It’s ultimately romantic but usually about so much more than that: it’s often a romance that grows from a firm friendship, and the friendship element remains just as valuable. It often features on-page sex, and the sexual experiences of the characters often serve the story as genuinely important character development rather than as erotica for erotica’s sake. And more often than not, the plot points outside of the romantic culmination are not mere window dressing either, but vital elements that affect the lead characters in ways that vastly expand the story’s focus.

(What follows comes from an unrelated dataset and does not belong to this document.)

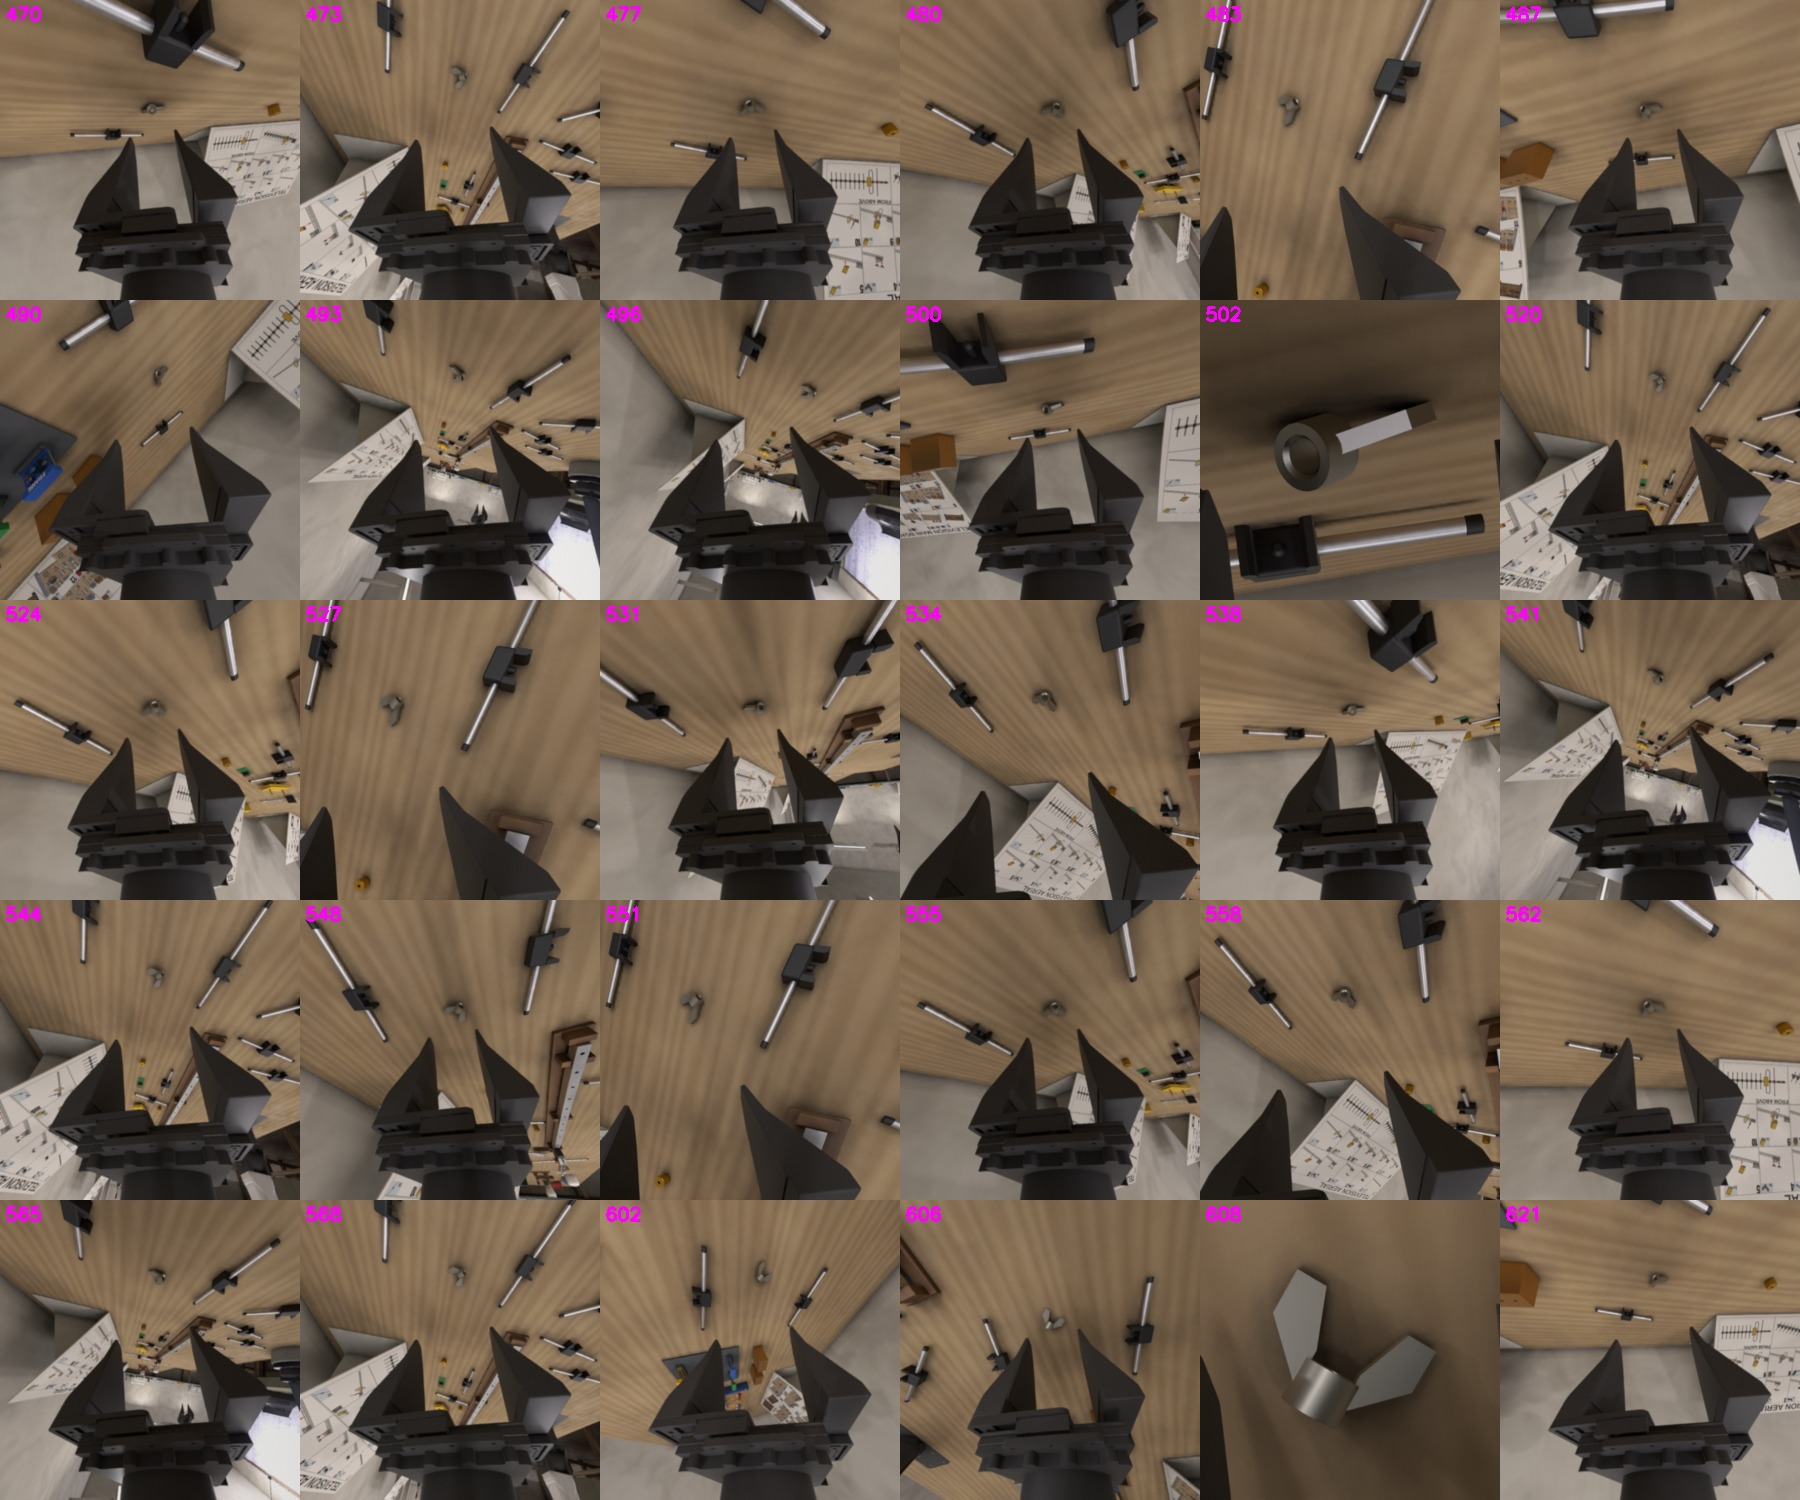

Fic often takes risks that its source material couldn’t or wouldn’t, yet for a reader, it is often the safest of spaces. It’s as tropey as it is original. It’s as indulgent as it is crucial. And when it’s right, there’s just a sort of timbre, a cadence to the narrative voice (which should always, always be in close third, never in first) that makes you know immediately that it’s going to be fun, fulfilling, probably painful and just plain perfect for you in that moment.

This little tonal je ne sais quoi, this thing that for lack of a defter description I would call the “oh boy, strap in” aspect, is something that I think that most potential readers of this book would recognize in fanfiction. It’s the delicious anticipation or dread in the moments where you know in your gut what is probably coming – good or bad – and then explode when it does because you already know the world well enough to pick up on the calm-before-the-storm implication and you already love the characters enough for you to be sitting right there with them in the rollercoaster car, for them to have tied their hearts to yours permanently and dragged yours along for the ride.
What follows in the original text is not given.